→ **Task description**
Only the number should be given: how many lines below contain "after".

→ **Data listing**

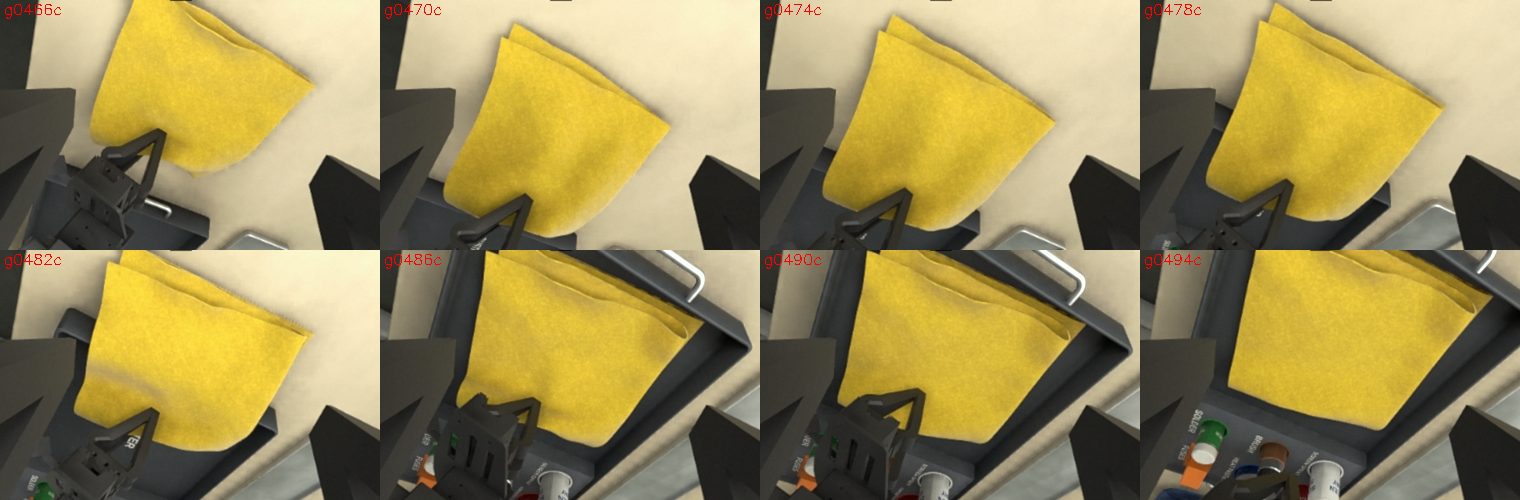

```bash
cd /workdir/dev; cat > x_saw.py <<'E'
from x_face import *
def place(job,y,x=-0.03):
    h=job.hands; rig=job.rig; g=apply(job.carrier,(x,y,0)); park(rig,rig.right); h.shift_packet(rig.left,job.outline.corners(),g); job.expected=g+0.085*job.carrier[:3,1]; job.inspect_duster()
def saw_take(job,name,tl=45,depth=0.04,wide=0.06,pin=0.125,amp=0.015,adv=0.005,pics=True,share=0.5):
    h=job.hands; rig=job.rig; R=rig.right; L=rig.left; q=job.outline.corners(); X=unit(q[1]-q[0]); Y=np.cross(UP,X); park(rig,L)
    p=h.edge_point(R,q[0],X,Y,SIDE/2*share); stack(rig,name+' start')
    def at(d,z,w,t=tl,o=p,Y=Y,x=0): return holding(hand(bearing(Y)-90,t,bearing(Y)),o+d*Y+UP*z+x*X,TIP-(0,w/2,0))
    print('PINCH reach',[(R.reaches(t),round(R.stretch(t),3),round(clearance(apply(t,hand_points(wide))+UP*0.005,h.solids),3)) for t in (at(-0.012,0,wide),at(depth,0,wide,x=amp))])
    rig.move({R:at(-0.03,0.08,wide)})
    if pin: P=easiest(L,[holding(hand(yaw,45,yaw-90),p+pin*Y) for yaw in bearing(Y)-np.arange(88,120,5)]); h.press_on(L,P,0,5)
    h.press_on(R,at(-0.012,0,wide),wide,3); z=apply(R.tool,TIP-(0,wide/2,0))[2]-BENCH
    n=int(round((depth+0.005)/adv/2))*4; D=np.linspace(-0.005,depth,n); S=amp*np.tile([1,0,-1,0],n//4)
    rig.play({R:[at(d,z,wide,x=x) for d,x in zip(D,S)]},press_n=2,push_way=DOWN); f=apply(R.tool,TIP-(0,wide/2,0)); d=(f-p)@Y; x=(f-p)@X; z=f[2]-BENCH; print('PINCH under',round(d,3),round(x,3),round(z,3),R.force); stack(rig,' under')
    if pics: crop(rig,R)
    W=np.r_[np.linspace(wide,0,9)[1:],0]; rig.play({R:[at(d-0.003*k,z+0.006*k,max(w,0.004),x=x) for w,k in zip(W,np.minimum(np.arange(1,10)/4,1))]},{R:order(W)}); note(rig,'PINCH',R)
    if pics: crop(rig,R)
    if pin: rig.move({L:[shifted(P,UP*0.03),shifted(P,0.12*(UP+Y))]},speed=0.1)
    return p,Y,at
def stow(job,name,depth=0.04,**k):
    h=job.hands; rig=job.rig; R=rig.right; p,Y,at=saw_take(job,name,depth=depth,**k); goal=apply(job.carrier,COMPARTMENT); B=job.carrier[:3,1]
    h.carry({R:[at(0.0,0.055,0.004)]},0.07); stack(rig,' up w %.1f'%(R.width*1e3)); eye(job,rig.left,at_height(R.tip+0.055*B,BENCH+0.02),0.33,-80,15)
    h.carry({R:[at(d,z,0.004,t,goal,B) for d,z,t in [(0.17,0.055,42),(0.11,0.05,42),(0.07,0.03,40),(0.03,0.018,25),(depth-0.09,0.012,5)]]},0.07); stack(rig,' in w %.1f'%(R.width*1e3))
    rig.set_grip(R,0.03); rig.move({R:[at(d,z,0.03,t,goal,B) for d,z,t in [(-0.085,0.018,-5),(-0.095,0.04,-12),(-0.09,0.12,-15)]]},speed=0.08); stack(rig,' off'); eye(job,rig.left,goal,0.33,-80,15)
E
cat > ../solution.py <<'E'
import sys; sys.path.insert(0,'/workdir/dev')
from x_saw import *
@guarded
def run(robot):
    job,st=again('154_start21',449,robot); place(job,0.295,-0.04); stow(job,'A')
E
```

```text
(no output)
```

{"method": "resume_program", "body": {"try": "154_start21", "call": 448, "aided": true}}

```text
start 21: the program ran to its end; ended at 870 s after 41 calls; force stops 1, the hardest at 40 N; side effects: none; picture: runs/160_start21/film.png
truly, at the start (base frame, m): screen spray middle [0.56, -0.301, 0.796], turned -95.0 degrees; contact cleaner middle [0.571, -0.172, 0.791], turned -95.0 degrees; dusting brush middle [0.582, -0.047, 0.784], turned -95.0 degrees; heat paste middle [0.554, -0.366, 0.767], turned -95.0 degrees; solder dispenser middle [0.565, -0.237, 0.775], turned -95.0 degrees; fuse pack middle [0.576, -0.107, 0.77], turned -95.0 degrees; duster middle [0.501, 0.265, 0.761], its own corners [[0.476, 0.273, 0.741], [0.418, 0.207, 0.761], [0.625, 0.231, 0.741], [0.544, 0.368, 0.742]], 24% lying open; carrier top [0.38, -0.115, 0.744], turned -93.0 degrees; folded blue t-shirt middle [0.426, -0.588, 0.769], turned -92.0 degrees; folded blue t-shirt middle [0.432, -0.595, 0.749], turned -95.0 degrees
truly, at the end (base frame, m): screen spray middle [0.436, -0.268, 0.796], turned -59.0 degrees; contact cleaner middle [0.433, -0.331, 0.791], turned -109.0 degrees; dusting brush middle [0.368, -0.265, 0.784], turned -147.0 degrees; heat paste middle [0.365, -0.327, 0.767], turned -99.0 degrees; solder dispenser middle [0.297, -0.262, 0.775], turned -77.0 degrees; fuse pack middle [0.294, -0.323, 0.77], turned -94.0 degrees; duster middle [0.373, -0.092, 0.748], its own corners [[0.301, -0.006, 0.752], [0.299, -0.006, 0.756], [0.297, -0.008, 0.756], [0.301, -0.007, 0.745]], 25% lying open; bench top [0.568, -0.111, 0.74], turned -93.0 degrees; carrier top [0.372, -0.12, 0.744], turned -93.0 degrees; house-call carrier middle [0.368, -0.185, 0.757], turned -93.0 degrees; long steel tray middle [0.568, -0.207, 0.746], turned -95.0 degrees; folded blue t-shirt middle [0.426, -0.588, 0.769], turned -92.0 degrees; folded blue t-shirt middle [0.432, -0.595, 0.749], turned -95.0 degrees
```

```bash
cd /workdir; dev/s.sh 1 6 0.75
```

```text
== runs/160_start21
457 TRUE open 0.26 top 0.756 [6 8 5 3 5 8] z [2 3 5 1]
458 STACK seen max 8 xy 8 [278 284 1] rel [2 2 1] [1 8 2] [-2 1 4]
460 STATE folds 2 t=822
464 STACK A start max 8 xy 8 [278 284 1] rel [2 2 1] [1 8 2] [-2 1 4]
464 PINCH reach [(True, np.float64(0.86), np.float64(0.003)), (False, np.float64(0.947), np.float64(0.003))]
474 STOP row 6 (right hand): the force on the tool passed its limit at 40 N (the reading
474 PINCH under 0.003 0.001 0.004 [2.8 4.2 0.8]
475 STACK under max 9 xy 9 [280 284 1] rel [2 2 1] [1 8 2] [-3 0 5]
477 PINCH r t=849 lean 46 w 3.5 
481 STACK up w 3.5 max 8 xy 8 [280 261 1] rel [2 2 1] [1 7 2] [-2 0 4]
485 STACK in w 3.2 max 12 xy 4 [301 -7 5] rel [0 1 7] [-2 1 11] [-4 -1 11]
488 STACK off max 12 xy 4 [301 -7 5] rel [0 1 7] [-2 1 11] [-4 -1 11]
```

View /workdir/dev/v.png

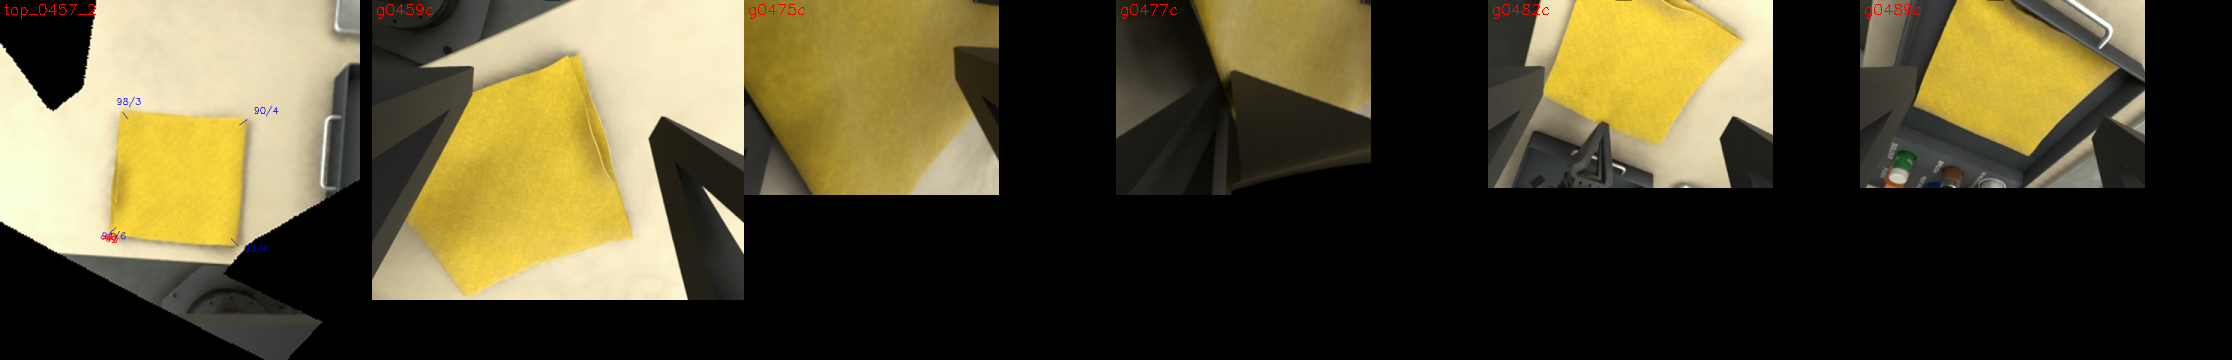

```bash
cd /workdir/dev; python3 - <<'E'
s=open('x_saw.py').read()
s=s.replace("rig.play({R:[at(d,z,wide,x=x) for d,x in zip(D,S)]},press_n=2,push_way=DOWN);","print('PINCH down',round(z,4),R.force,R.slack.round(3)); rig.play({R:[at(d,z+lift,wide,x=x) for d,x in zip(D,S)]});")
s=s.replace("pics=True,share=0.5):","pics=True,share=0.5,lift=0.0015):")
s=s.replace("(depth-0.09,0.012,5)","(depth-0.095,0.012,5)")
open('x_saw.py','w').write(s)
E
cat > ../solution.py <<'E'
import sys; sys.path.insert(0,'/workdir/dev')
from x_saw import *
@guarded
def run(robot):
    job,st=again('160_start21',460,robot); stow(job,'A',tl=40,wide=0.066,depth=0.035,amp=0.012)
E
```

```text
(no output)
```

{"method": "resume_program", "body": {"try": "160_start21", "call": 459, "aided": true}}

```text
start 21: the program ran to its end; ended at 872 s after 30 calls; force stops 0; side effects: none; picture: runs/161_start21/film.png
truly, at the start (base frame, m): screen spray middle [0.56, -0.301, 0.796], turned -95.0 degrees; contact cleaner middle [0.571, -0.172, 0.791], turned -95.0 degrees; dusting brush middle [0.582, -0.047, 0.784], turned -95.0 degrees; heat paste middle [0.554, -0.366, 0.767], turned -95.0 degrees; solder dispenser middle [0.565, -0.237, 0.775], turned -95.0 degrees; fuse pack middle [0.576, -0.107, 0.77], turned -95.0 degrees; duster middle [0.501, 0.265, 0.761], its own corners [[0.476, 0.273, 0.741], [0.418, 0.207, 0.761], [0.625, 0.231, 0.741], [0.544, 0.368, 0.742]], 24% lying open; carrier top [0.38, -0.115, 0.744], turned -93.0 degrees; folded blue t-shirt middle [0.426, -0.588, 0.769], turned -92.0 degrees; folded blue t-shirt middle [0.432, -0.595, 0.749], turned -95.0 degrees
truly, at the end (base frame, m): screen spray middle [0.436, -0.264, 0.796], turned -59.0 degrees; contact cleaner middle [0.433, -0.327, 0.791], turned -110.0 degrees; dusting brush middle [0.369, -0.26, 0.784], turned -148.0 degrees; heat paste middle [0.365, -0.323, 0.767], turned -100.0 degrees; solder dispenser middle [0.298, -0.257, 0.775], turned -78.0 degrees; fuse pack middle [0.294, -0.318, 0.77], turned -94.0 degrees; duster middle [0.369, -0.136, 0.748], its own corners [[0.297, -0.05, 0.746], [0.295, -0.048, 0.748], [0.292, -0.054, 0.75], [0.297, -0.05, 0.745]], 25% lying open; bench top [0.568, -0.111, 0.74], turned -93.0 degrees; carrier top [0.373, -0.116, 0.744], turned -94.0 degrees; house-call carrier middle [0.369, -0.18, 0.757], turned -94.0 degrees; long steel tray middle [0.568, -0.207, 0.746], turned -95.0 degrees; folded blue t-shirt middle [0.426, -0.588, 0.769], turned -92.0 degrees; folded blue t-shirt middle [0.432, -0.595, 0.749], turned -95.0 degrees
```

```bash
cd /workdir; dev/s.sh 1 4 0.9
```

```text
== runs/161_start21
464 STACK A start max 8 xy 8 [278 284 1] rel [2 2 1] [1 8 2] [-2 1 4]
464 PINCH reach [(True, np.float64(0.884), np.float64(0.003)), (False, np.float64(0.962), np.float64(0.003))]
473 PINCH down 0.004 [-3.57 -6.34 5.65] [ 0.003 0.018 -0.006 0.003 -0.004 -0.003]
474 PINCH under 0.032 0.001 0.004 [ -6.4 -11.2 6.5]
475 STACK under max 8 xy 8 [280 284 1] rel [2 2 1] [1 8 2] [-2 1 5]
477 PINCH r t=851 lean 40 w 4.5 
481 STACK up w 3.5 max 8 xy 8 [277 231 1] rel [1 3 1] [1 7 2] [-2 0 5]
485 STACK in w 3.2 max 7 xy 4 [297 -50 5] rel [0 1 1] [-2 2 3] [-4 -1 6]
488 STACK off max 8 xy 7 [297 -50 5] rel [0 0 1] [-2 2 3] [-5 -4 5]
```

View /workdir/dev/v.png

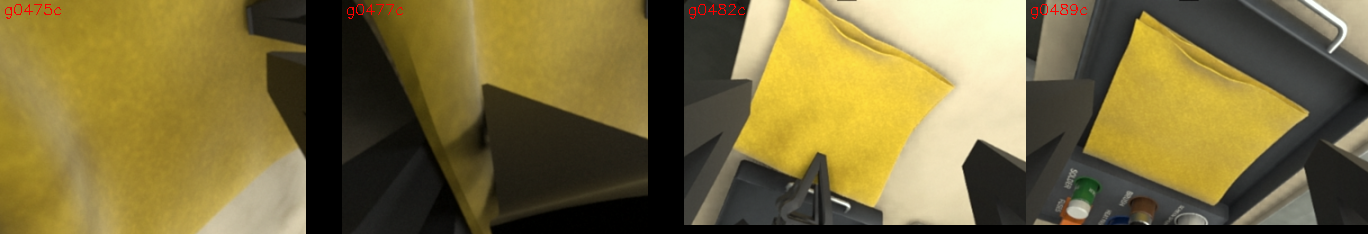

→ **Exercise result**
2